[While this is indeed a special case of the Poisson-Binomial I wouldn't approach it that way; it's more general than you want in this case.]
Let $X_6$ be the number of $1$'s on $n$ six-sided dice. Let $X_8$ be the number of $1$'s on $m$ eight-sided dice.
Assume the results on each die are independent of the results on all other dice and that each die (in combination with the die-rolling process) is fair.
Then $X_6\sim \text{Bin}(n,\frac16)$ is independent of $X_8\sim \text{Bin}(m,\frac18)$. Let $Y=X_6+X_8$. Then
$$P(Y=k)=\sum P(X_6=i)P(X_8=k-i)\,,$$
where the limits of the sum are over the feasible values of $i$.
Consider the smallest that $i$ (the number of six-siders having the value $1$) can be -- if $m\geq k$ (i.e. if we can get the full load of $k$ $1$'s from the eight-sided dice), the smallest value of $i$ will be $0$. Otherwise some of the $k$ $1$'s will have to come on the six-siders -- in that situation $i$ must be no smaller than $k-m$.
Now the largest value of $i$ will be $k$ unless $n$ is too small for that, in which case $n$ will be the most six-siders in the total of $k$.
So the lower and upper limits of the sum are $\max(0,k-m)$ and $\min(n,k)$ respectively (and if the upper limit is not at least as large as the lower limit the sum is simply 0).
Consequently:
$$P(Y=k)\:=\sum_{\max(0,k-m)}^{\min(n,k)} P(X_6=i)P(X_8=k-i)\,.\qquad\qquad\quad (1)$$
Now $P(X_6=i)={n\choose i}\frac16^i\frac56^{n-i}$ and $P(X_8=k-i)={m\choose {k-i}}\frac18^{k-i}\frac78^{m-k+i}$ (since $X_6$ and $X_8$ are simply binomial), so we can write
$$P(Y=k)\:=\sum_{\max(0,k-m)}^{\min(n,k)} {n\choose i}\frac16^i\frac56^{n-i}\cdot {m\choose {k-i}}\frac18^{k-i}\frac78^{m-k+i}\,.\quad (2)$$
While some simplification is possible there (for starters the most obvious simplification is you can pull constant powers out the front and just have $\frac{7}{5}^i$ times the two choose terms), it's probably not worth doing in general (though some special cases may have some value).
If I wanted the probability function for $Y$, I'd be inclined to do the convolution of the two binomials numerically for the specific $m$ and $n$ I needed. This is quite straightforward and can be readily accomplished in something like R or Excel - or indeed C# - for example.

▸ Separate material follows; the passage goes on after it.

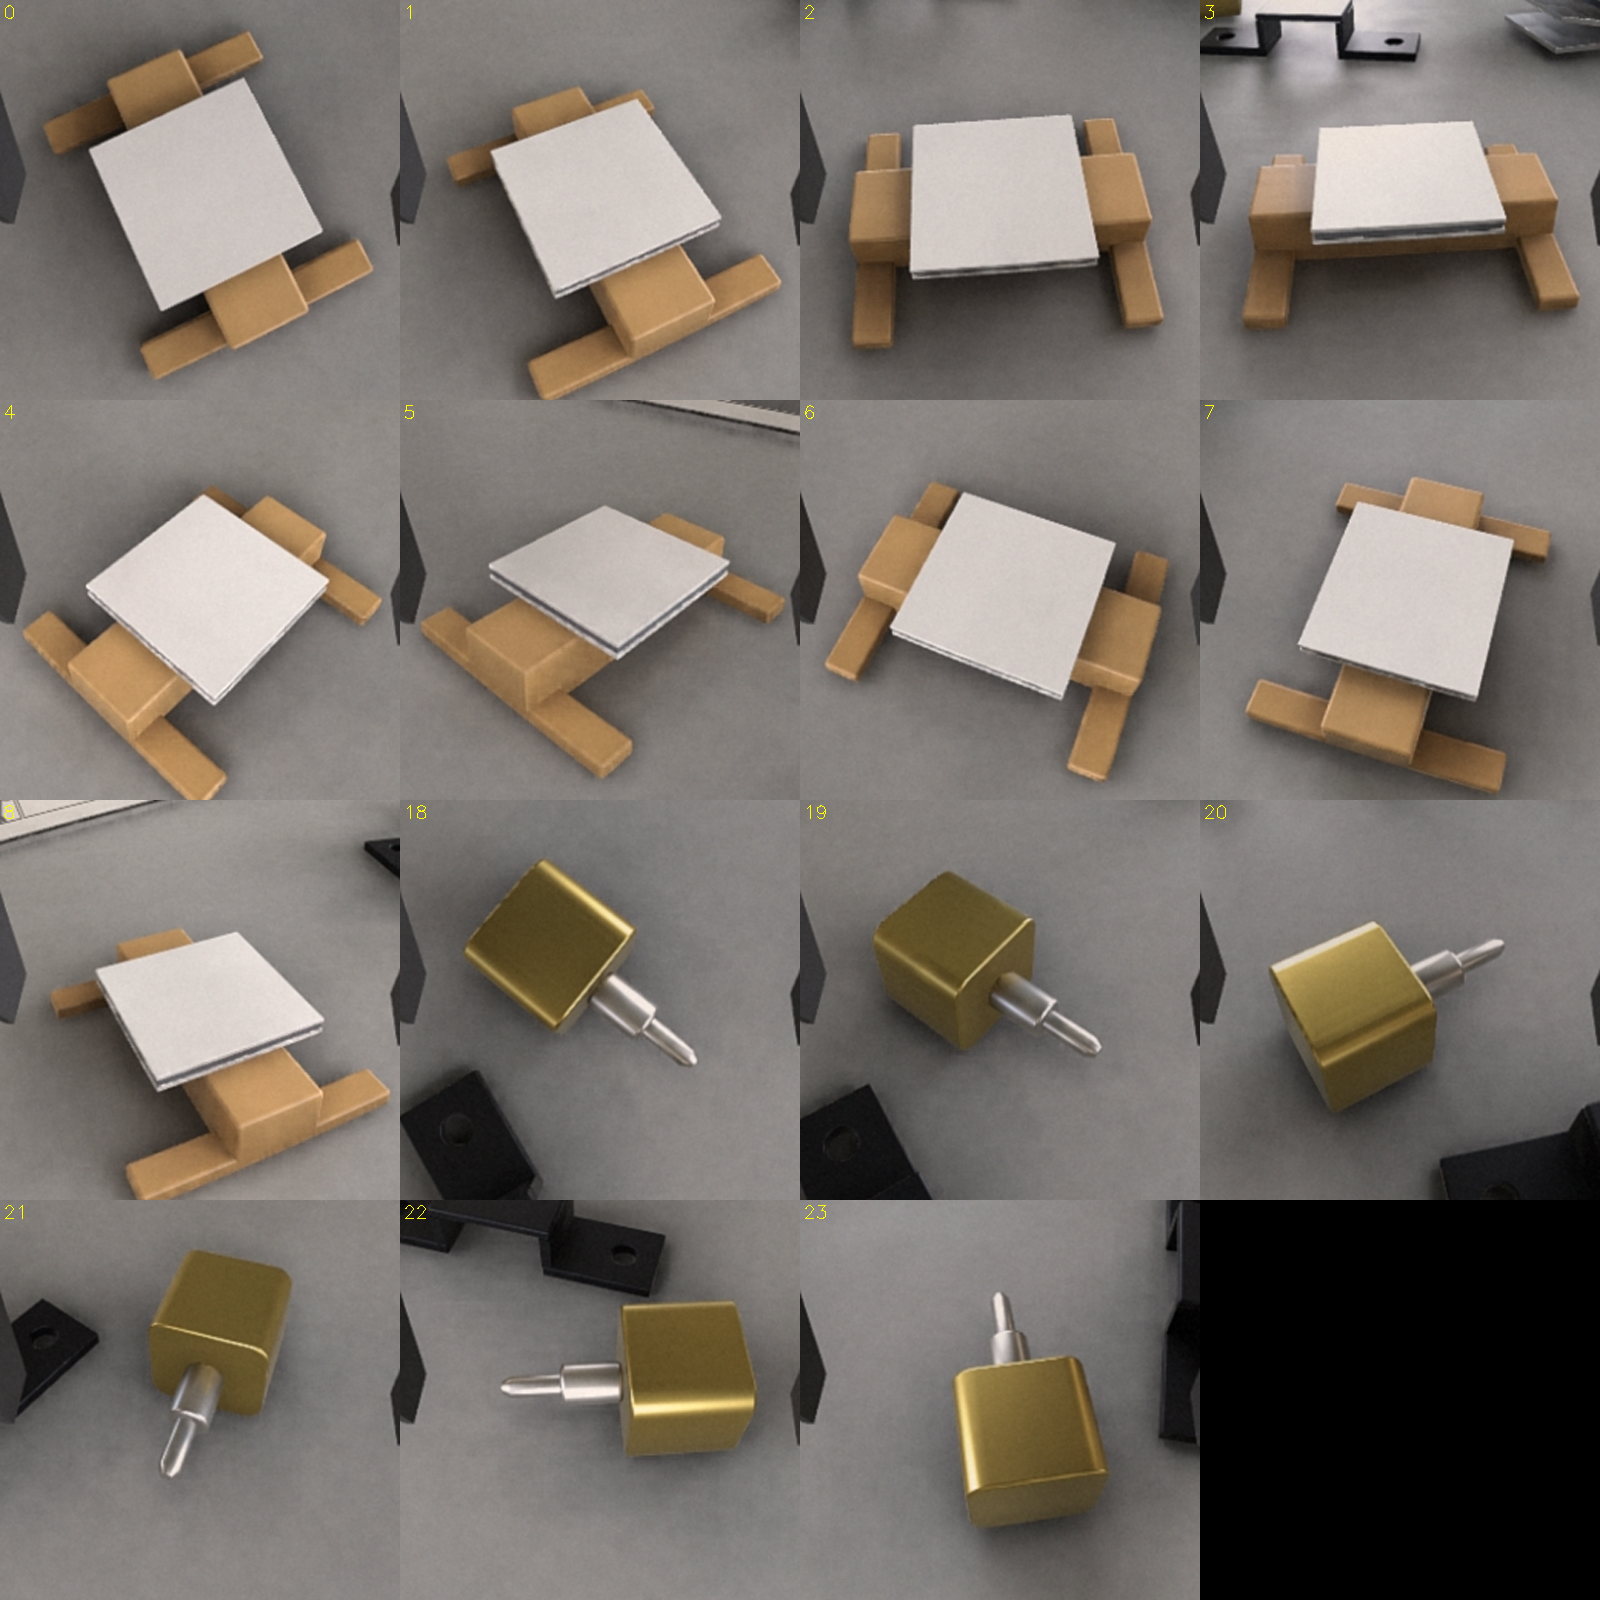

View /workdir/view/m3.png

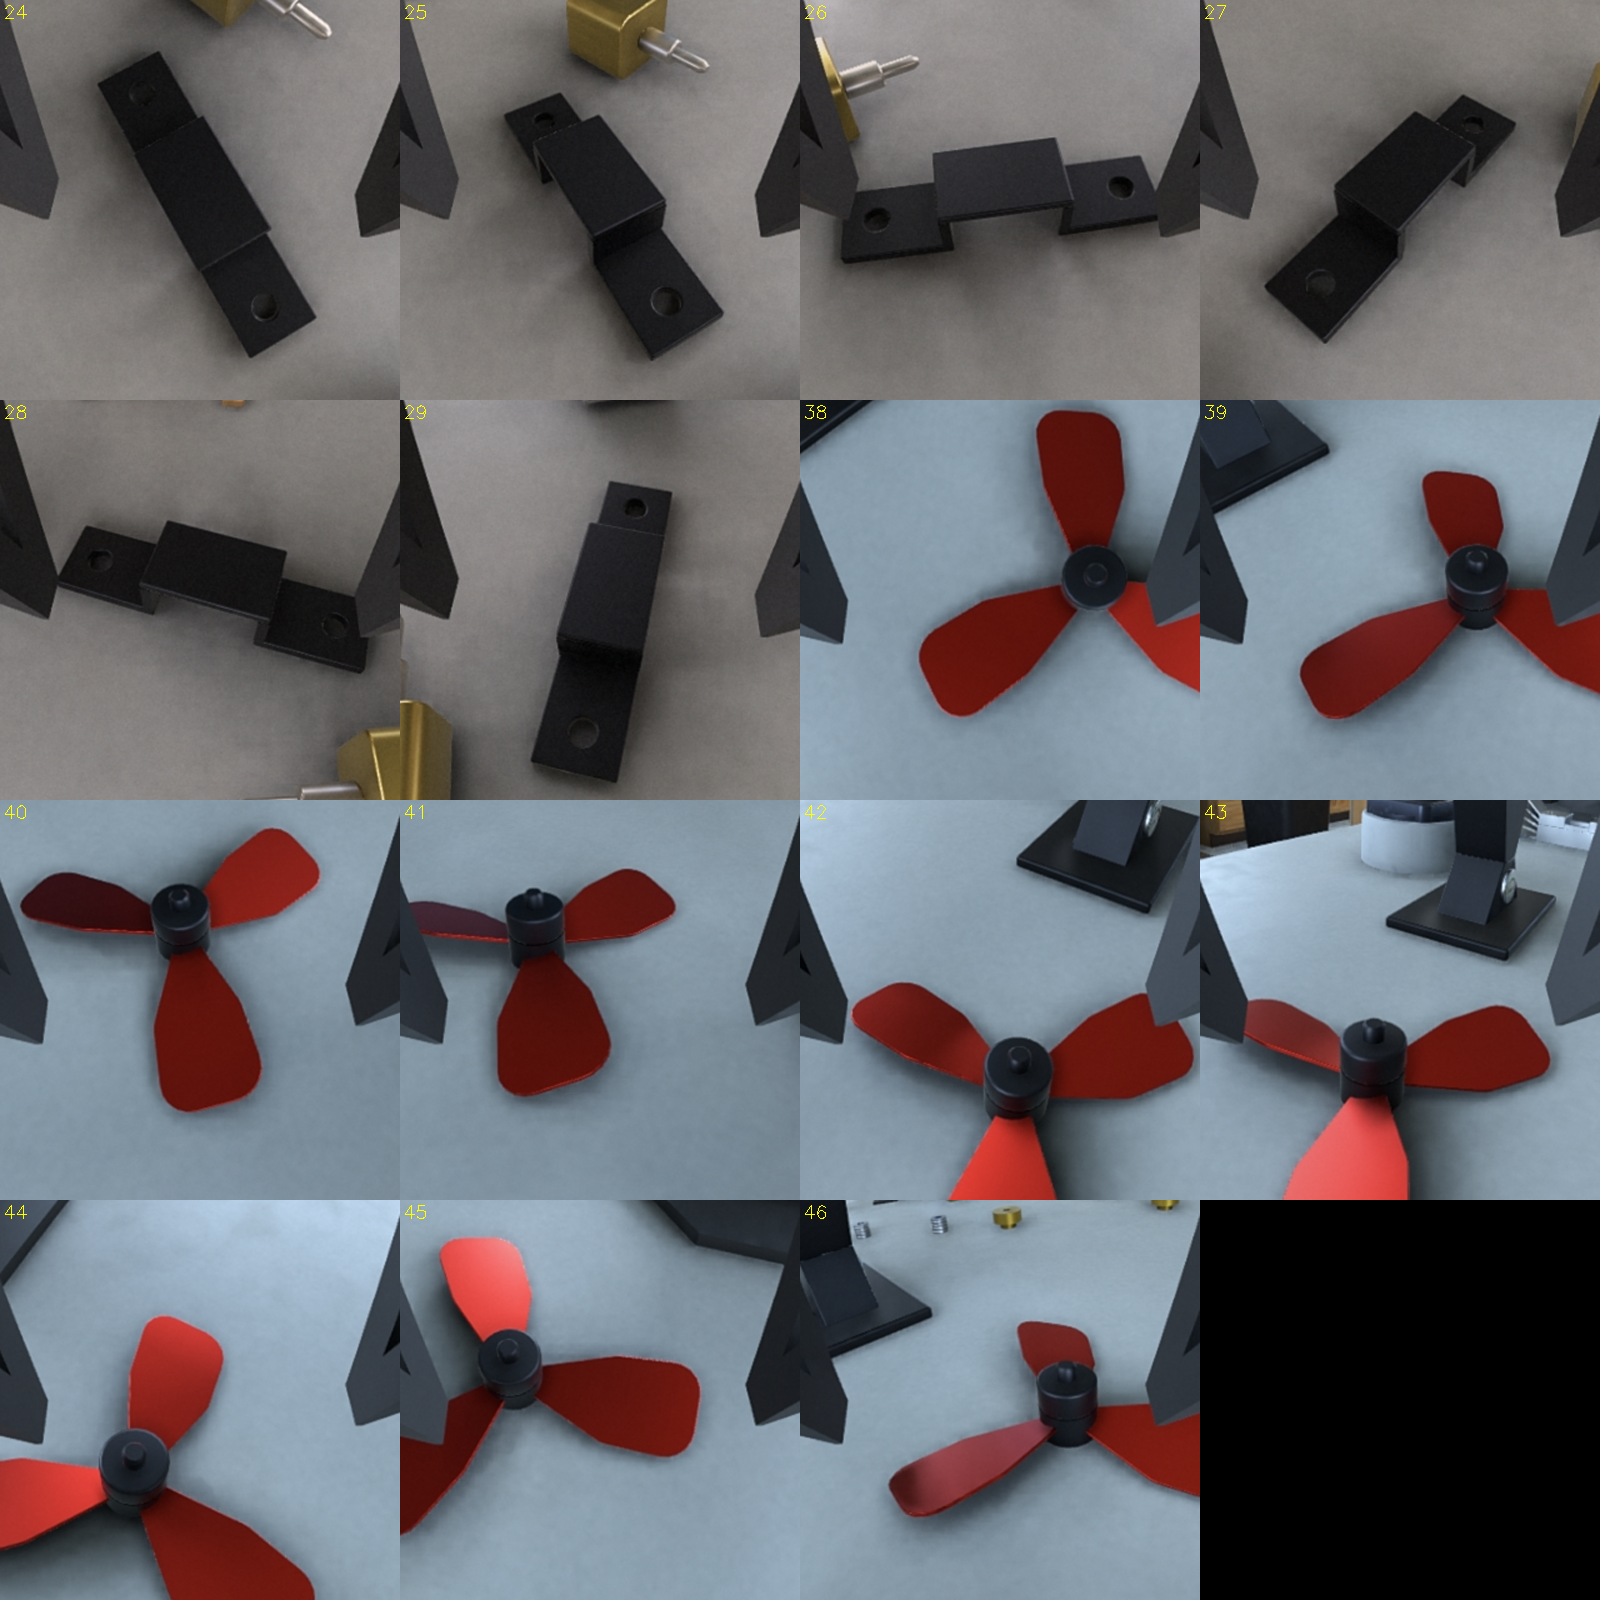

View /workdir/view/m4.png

Which is to say that you probably have access to a library that computes binomial probabilities (like $P(X_6=i)$) both rapidly and accurately, and that once you have the vector of probabilities for $X_6$ and $X_8$, you go back to $(1)$ -- you simply "flip" one of the two vectors of $p_i$'s around, compute a shifting sum-of-products (starting from the smallest overlap at one end and moving to the smallest overlap at the other end), make sure you've got the right value-labels for each such sum-of-products and you have the entire probability function. [You probably have some fast inner-product function already available, so even if you don't have an inbuilt convolution-function in some handy library, once you have the binomial probabilities, it's just a loop (for each value of $k$) over an inner-product of pre-computed probabilities.]
If you need this for large $m$ & $n$ there are more efficient approaches (e.g. using fast Fourier transforms) but I expect that you won't have large enough numbers to make it worth worrying about.